Related: 6 Universal Rules for Resume Writing

When you can leave your address off a resume

It is certainly acceptable to leave your address off your resume for a variety of reasons. Because your physical address is sensitive information, you should follow your comfort level when deciding if and how to include it on your resume. Here are a few specific reasons why you may want to consider excluding your address:

If you have any security concerns

Make sure you’ve listed your email and phone number in the contact section of your resume so employers can readily contact you and request any additional information that is necessary for their hiring processes.

If you wish to keep this information private for any reason

There are several reasons why you may not want to share your address. If the prospect of listing this information makes you uncomfortable in any way, exclude it.

If you have found a job posting on a third-party site

A safer option would be to find the same posting on a secure site or the company’s direct website. If you suspect a fraudulent or otherwise suspicious job posting on Indeed, please contact Indeed immediately.

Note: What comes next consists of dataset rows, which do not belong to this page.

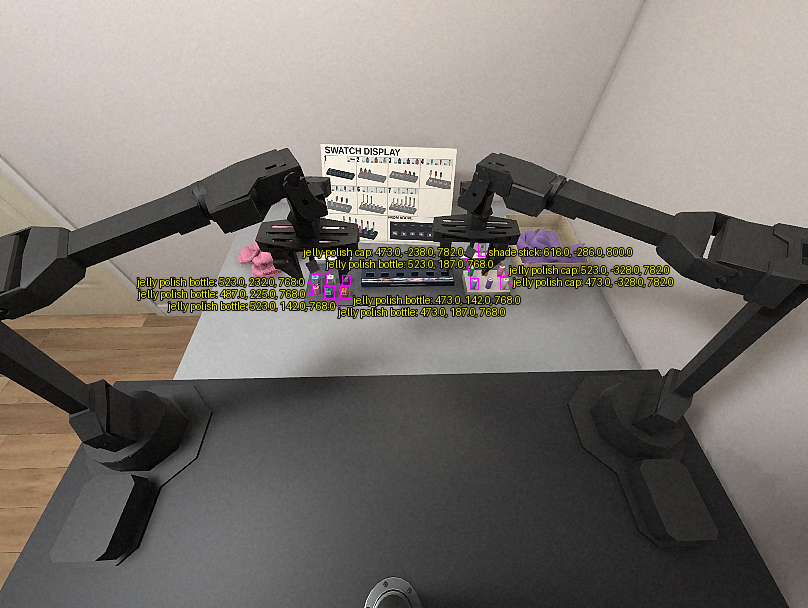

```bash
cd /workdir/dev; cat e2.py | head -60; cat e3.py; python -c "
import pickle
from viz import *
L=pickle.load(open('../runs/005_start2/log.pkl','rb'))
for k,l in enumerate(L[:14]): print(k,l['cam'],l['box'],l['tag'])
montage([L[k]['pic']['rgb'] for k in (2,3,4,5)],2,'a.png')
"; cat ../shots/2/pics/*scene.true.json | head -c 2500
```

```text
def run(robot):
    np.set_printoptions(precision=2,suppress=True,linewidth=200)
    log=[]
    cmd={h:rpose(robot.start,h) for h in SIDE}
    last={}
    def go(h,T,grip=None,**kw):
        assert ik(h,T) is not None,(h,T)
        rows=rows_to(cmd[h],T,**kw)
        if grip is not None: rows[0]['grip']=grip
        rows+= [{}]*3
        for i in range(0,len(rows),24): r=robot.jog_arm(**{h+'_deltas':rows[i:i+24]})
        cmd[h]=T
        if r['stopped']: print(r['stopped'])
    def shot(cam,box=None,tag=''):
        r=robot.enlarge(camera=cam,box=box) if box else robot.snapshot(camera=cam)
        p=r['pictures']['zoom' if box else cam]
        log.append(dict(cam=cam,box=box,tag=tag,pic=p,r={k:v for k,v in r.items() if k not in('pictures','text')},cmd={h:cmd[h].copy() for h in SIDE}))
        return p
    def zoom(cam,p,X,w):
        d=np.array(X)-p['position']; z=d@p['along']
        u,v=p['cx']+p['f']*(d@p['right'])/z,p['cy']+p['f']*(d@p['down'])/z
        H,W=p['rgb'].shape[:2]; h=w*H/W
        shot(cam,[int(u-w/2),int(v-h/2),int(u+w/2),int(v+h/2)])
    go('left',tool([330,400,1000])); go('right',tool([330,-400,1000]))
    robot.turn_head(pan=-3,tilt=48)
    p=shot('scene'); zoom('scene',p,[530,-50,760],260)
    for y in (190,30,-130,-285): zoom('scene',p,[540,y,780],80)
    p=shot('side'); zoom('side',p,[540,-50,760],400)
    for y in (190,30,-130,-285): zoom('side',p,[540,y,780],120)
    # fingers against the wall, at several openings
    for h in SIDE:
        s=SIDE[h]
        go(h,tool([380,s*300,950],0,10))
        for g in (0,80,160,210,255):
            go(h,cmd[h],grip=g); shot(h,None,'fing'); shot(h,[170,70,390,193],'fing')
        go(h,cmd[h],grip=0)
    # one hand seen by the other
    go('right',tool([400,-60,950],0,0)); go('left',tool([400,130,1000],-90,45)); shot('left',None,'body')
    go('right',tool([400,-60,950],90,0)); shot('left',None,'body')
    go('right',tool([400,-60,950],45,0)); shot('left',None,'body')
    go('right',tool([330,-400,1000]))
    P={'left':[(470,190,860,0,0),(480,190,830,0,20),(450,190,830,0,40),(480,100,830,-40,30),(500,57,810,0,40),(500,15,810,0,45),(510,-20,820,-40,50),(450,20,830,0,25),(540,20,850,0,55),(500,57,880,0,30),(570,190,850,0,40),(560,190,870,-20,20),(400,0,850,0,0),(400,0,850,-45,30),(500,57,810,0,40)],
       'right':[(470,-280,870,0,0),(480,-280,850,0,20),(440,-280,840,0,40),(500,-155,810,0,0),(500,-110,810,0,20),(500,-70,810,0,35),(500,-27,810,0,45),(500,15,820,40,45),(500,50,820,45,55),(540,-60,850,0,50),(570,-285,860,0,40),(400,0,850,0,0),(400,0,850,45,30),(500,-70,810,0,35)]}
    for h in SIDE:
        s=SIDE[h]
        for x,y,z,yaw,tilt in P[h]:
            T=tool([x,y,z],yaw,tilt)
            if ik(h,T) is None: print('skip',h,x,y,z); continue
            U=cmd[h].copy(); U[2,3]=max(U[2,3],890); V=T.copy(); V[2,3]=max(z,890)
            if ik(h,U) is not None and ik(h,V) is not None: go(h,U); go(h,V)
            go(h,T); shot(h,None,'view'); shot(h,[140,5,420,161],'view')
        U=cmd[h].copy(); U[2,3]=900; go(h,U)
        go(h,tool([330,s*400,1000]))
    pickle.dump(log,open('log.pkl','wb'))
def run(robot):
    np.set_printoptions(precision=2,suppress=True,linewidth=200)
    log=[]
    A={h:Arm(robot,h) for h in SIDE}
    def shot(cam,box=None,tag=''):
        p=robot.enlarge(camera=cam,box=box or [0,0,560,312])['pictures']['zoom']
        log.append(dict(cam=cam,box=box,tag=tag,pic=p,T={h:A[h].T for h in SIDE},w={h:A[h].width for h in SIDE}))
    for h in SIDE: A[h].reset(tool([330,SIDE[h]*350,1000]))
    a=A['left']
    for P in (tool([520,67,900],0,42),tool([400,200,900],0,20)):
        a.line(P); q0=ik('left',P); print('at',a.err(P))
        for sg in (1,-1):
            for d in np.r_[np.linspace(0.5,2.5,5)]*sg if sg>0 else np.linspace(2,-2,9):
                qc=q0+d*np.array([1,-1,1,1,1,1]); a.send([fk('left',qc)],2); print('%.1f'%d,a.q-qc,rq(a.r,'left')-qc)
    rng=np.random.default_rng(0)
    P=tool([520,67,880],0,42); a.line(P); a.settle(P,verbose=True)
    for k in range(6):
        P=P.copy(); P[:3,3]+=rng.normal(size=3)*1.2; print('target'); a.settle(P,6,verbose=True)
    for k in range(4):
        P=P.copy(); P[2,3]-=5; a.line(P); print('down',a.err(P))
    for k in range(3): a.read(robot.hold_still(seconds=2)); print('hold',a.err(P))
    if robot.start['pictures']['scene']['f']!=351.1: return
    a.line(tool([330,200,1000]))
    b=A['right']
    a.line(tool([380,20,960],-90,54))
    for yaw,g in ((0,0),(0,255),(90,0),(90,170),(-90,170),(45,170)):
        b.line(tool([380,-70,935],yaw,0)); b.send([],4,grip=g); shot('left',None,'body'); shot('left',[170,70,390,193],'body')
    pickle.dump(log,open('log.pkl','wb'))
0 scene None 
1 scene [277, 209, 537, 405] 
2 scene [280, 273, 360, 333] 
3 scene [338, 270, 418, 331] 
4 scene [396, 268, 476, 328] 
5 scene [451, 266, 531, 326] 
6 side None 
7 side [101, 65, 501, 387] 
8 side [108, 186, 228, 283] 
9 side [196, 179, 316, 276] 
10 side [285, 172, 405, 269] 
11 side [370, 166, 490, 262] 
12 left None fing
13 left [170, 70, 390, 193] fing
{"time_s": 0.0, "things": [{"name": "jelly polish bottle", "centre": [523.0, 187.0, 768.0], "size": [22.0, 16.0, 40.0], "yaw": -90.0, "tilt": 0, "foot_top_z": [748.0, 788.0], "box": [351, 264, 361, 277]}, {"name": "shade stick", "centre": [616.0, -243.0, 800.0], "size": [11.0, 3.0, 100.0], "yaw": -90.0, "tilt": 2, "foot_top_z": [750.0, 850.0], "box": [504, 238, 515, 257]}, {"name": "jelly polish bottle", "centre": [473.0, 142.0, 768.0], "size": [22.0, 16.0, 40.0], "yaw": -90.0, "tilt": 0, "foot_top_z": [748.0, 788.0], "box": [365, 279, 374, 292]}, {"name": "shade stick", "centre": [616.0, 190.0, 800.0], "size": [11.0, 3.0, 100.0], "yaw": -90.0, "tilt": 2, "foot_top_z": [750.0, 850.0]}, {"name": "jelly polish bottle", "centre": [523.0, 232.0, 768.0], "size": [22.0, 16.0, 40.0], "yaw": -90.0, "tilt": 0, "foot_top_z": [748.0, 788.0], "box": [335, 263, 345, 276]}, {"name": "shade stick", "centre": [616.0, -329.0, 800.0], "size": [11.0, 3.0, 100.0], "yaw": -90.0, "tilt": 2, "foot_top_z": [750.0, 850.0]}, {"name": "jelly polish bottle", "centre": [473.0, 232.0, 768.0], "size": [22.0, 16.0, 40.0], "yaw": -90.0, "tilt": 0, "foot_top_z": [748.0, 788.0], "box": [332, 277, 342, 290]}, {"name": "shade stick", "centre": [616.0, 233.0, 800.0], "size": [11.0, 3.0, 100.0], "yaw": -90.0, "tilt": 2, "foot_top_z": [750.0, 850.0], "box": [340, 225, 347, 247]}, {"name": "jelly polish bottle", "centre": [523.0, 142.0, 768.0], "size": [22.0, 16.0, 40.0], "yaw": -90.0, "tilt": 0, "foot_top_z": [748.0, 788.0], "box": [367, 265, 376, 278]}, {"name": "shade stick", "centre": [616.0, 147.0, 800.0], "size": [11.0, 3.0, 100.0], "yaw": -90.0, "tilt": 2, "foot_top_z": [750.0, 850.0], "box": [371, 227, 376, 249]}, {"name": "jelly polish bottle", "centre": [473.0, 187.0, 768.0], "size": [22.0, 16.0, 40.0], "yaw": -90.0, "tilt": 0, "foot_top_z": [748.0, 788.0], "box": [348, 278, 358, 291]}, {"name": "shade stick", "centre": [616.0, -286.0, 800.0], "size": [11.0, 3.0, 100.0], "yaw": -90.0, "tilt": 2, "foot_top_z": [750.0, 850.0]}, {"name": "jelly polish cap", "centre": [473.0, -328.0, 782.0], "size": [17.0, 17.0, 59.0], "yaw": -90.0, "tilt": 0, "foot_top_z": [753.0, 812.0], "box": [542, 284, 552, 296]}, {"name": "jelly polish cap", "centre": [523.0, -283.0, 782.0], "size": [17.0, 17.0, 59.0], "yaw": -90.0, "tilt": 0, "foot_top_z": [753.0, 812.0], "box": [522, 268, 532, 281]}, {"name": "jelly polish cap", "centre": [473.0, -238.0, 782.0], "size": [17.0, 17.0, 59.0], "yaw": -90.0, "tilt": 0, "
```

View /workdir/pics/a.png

You can visit our Guidelines for Safe Job Search for additional information.

Another way to mitigate applying to fraudulent posts is to look at company reviews on Indeed Company Pages or do a web search on the company along with search terms like “scam” to see if job seekers have experienced issues in their applications.

Related: The Complete Guide To Researching a Company

If you don’t live in the same city as the job you’re applying for, listing your current address can get your resume quickly rejected. Especially if the employer is looking for a local candidate.

If you seek a job outside of a reasonable commuting radius, be transparent with the employer about your intentions. Let them know if you have plans to relocate within your cover letter or resume to keep it viable.

Carolynn Bruce, SHRM-SCP

Instead, consider adding a line notating your intent to relocate, like this:

Mary Kingston
(555) 555-5555
Relocating to Tampa, FL in Fall 2018

It is important to be honest with employers about your current physical location if they indicate wanting a local candidate, but adding your willingness and desire to relocate to the employer’s area can give your application a better chance.

How to include your address on a resume

If you have decided to include your address, there are a few ways you can go about it. If you have any security concerns or have decided to include your address in case it would be helpful for the employer, you have the option to simply list your city or region.

Here are a few examples of ways to handle listing your address, depending on what you are comfortable with and what you think will be most helpful in the hiring process:

  • No Address

  • City, State
    Example: St. Louis, MO

  • City, State and Zip Code
    Example: St. Louis, MO 63101

  • Complete Address
    Example: 555 Pine St.
    St. Louis, MO 63101

  • Area or Region
    Example: Saint Louis Missouri Region

  • Relocating
    Example: Relocating to Tampa, FL

When deciding whether or not to include your physical address on a resume, consider your comfort level in including this sensitive information. Because online is the foremost form of hiring communications, leaving your address off your resume shouldn’t hurt your chances of moving forward. A more appropriate time to disclose this information might be when you’ve established a deeper relationship with the employer, and they require your physical address to onboard you as their newest employee.